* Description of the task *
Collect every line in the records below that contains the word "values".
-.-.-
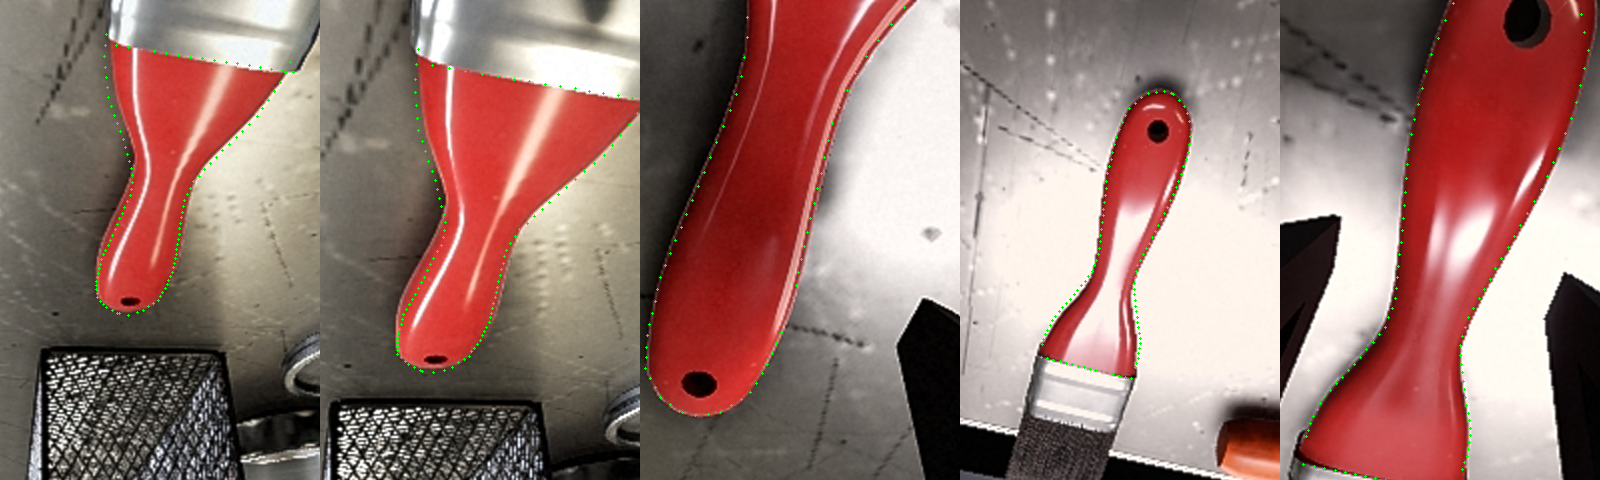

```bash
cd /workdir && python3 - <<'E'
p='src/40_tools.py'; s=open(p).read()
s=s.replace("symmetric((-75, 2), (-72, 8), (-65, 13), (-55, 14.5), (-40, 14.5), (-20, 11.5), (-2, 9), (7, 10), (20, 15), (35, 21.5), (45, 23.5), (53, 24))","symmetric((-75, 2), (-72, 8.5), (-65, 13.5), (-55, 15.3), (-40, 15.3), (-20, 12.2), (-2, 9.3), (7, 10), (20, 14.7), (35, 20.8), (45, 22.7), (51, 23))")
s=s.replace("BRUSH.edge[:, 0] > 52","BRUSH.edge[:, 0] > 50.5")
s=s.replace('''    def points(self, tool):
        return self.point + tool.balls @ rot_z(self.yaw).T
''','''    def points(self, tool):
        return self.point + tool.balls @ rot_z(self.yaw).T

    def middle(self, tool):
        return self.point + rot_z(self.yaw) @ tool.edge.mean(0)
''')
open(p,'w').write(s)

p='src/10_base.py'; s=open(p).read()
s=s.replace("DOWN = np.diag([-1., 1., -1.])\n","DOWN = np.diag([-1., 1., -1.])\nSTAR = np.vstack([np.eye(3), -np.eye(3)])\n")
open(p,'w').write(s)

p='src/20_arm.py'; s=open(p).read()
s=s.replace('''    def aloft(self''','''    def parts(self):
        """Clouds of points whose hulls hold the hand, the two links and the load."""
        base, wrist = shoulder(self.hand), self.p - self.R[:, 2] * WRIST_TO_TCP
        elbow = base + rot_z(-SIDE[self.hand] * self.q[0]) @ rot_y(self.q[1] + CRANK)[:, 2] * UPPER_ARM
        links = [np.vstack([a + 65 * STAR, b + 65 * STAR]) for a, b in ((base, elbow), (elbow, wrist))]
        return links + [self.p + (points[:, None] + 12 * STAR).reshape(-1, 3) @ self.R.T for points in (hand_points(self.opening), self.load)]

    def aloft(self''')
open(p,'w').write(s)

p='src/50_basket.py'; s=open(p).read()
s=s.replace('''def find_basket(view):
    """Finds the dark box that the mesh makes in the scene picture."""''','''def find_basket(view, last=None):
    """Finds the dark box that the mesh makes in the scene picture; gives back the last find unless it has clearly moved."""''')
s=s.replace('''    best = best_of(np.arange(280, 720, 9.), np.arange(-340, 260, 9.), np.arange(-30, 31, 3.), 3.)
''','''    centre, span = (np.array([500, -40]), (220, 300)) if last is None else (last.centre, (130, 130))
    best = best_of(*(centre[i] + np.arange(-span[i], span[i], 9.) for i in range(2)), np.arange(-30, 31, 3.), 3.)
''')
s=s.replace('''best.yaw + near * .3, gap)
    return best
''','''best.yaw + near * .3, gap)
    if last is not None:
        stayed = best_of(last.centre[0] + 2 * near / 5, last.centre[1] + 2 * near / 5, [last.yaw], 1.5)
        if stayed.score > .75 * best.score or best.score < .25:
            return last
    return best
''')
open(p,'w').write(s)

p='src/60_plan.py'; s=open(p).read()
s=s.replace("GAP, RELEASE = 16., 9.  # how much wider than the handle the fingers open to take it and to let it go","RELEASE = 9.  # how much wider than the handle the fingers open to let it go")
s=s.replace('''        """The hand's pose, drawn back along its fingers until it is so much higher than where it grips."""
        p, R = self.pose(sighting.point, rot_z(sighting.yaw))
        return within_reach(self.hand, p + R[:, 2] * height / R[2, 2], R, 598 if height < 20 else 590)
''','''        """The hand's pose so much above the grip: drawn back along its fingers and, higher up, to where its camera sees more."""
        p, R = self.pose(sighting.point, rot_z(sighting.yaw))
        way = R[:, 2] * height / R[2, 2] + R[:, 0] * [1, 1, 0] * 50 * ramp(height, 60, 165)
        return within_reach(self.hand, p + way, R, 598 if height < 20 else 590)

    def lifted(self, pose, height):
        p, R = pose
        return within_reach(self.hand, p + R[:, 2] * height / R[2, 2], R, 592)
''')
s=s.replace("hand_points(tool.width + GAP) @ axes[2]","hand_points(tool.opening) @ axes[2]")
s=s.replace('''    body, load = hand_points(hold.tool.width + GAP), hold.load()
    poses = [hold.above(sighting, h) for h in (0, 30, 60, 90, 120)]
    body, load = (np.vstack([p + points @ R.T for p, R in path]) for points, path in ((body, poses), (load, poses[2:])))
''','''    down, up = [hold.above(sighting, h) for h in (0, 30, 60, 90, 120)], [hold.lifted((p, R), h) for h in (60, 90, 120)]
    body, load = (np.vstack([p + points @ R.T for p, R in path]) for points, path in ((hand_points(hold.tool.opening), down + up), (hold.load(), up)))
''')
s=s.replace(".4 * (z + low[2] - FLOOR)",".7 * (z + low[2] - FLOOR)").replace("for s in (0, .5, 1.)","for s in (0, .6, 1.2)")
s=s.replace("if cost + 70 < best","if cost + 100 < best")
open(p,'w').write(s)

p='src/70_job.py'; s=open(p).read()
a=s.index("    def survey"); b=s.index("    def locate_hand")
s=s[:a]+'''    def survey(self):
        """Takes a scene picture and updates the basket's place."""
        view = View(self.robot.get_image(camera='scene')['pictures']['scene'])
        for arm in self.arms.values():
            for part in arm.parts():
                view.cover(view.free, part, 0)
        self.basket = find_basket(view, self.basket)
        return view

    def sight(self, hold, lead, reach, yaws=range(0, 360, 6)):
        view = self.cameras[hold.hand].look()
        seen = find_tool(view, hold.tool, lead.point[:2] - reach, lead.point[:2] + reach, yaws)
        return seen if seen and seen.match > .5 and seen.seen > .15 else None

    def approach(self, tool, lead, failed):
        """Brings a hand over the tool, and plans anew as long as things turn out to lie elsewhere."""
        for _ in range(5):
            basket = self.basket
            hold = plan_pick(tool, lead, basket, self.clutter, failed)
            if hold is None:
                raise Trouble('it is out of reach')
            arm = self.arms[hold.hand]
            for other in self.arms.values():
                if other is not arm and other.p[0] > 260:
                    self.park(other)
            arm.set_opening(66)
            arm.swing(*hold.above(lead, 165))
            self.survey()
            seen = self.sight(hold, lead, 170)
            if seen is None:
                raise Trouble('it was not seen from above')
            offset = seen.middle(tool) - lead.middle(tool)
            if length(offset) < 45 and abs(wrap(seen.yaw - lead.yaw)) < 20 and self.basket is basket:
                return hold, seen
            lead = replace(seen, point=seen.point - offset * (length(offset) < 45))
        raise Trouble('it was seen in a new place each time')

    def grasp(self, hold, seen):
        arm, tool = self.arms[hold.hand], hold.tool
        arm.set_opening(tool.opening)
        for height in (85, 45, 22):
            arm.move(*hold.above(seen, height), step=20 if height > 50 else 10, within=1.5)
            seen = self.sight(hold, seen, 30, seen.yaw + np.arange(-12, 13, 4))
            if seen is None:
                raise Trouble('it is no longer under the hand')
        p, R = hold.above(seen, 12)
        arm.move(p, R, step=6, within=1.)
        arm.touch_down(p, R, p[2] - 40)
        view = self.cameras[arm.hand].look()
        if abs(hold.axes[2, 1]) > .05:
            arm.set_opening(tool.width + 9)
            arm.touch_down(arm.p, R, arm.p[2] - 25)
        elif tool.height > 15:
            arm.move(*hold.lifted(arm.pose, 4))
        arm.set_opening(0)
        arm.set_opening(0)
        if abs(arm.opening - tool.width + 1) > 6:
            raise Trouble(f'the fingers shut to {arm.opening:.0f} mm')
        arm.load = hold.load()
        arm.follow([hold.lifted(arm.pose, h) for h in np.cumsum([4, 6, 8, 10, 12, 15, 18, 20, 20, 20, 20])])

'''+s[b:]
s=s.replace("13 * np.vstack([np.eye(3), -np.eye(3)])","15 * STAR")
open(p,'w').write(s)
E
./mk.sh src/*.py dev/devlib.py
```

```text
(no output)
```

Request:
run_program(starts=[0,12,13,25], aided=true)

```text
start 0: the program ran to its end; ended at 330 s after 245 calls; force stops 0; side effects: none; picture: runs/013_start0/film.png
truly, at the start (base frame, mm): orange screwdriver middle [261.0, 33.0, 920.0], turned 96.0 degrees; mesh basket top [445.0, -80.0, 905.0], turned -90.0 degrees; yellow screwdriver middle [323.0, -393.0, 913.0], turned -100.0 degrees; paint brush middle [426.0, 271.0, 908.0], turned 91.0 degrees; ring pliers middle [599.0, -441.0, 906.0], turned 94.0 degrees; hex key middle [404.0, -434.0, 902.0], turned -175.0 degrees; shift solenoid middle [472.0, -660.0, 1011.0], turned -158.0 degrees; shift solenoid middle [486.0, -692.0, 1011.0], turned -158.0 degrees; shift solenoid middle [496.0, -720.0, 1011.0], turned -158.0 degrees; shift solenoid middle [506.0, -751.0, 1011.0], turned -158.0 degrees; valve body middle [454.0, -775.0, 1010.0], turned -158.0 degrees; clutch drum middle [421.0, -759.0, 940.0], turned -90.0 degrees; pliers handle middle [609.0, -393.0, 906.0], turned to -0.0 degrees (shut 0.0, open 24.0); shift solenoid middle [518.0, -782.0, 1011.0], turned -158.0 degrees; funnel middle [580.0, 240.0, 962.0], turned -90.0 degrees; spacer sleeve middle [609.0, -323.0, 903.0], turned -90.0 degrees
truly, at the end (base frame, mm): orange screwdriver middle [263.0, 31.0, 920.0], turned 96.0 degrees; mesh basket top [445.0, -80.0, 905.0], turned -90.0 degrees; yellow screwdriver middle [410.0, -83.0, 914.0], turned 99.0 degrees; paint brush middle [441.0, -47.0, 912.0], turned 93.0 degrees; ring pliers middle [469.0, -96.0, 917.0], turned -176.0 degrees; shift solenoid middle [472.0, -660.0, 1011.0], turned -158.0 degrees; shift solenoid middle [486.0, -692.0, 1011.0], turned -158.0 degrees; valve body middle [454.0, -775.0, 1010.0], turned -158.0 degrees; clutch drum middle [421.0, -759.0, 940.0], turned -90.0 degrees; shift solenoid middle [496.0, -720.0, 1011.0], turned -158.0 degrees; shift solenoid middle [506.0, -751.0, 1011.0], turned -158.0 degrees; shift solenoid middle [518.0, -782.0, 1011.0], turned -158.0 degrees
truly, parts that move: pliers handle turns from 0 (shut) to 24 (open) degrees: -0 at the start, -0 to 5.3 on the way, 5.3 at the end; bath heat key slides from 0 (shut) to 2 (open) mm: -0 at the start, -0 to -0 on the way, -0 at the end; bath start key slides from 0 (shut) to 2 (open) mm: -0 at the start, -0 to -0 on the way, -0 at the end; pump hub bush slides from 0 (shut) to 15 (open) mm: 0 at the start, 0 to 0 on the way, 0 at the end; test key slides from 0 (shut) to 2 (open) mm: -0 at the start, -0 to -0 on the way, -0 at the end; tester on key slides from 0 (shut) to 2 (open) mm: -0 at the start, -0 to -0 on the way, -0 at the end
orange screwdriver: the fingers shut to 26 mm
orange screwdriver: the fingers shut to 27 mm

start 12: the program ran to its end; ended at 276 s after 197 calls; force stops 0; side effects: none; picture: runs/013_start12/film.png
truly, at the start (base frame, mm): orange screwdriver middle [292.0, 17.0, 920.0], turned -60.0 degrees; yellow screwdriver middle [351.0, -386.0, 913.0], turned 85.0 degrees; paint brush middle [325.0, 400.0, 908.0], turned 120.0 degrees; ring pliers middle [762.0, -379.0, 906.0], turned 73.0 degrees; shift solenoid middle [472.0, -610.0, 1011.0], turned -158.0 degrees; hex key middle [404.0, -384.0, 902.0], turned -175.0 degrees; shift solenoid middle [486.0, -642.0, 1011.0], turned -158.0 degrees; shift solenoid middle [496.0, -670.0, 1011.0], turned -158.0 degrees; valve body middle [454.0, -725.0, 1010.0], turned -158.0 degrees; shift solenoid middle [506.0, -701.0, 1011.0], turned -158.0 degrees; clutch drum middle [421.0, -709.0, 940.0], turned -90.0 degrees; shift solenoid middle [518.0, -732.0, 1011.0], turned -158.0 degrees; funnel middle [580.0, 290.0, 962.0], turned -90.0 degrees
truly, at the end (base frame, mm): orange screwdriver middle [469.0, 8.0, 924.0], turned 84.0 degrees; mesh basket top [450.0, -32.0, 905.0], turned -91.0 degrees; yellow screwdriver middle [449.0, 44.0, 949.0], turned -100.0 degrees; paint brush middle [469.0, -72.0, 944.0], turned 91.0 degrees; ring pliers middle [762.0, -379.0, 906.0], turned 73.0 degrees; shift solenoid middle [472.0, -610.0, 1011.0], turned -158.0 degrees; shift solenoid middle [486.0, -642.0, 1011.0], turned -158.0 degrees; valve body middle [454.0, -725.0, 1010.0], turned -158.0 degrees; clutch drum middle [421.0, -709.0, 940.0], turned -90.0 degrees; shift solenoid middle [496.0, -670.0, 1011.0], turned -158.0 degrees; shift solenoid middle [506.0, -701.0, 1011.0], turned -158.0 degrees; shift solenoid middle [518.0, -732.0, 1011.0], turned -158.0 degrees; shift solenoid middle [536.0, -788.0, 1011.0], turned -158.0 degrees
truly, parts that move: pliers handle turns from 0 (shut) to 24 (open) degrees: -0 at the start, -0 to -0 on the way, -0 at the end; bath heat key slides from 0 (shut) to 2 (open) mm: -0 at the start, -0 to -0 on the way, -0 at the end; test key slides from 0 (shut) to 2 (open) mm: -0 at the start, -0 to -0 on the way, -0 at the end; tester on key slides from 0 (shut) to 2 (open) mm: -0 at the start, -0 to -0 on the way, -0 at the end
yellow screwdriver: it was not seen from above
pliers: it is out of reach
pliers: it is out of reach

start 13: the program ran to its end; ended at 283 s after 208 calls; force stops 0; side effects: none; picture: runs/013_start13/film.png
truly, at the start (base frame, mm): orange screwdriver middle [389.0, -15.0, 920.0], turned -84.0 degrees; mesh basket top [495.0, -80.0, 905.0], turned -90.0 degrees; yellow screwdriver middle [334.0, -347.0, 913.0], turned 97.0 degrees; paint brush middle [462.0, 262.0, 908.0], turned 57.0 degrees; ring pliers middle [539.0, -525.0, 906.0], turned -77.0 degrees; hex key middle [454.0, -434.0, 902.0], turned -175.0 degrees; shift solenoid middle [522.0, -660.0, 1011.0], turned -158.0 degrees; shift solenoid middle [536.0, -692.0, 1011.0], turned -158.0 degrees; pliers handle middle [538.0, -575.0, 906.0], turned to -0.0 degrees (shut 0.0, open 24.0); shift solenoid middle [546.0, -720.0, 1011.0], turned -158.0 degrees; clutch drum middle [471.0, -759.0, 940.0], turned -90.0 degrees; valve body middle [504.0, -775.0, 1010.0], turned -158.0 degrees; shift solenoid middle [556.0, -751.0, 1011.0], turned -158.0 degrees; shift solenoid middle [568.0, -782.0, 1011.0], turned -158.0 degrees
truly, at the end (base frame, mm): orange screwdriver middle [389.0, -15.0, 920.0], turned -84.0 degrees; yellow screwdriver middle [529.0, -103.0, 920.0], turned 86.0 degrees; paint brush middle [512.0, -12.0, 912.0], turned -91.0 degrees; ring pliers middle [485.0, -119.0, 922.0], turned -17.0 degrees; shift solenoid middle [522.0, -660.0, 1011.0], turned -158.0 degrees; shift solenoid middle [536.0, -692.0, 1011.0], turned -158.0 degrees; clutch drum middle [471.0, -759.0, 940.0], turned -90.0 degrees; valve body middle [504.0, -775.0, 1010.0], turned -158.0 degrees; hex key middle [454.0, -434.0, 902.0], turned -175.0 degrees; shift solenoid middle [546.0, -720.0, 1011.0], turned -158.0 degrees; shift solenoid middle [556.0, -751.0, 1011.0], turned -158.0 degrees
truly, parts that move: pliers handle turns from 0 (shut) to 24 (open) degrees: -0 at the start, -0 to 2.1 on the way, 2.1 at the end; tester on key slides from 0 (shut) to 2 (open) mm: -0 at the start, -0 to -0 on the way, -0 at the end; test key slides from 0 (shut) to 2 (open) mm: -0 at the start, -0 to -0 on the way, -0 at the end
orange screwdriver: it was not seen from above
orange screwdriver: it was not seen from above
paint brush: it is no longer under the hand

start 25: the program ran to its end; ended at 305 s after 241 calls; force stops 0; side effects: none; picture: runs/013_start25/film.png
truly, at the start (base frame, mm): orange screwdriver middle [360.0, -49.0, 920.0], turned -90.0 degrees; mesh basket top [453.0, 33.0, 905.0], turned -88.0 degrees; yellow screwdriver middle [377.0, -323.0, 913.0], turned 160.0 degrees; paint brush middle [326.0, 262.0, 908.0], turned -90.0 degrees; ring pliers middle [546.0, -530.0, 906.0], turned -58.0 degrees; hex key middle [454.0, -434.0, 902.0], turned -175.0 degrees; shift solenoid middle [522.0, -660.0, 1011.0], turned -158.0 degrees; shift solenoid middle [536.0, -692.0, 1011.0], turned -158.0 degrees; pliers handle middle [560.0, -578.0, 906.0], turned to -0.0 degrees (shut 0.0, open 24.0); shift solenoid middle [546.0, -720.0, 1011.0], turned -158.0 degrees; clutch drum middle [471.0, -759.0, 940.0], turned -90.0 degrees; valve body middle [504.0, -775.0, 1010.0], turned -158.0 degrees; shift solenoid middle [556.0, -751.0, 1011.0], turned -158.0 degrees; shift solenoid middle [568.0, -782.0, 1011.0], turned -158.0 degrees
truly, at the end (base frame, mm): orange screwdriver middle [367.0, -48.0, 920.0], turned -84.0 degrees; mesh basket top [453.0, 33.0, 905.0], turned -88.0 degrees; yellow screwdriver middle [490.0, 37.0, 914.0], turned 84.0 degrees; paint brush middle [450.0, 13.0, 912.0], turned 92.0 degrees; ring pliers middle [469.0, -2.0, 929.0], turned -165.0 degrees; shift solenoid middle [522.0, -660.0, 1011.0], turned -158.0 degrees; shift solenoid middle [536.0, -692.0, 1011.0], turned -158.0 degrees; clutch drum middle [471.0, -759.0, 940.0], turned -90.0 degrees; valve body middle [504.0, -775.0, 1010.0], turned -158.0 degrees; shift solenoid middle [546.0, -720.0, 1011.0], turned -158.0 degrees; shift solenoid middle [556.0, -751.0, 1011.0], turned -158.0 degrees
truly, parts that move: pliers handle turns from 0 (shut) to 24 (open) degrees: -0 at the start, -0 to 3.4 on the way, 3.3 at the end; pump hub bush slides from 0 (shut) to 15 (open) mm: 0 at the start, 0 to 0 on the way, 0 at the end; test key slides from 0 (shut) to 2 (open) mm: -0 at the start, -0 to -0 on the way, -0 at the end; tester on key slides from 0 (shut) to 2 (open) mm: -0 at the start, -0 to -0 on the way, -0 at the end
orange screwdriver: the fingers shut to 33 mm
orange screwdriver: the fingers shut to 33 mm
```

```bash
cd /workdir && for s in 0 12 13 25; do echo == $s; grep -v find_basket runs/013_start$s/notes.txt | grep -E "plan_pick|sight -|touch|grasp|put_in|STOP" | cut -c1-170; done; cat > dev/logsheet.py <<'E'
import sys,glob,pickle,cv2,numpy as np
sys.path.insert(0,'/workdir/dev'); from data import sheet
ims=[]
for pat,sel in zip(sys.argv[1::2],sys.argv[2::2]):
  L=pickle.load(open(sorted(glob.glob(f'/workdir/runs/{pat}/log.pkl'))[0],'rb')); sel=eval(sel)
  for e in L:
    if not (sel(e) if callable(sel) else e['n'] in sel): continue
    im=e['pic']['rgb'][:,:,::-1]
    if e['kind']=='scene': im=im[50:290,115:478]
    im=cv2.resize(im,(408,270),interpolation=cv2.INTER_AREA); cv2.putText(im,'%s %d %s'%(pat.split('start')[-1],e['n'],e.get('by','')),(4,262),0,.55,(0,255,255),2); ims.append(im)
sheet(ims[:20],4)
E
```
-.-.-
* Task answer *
        for arm in self.arms.values():
            for other in self.arms.values():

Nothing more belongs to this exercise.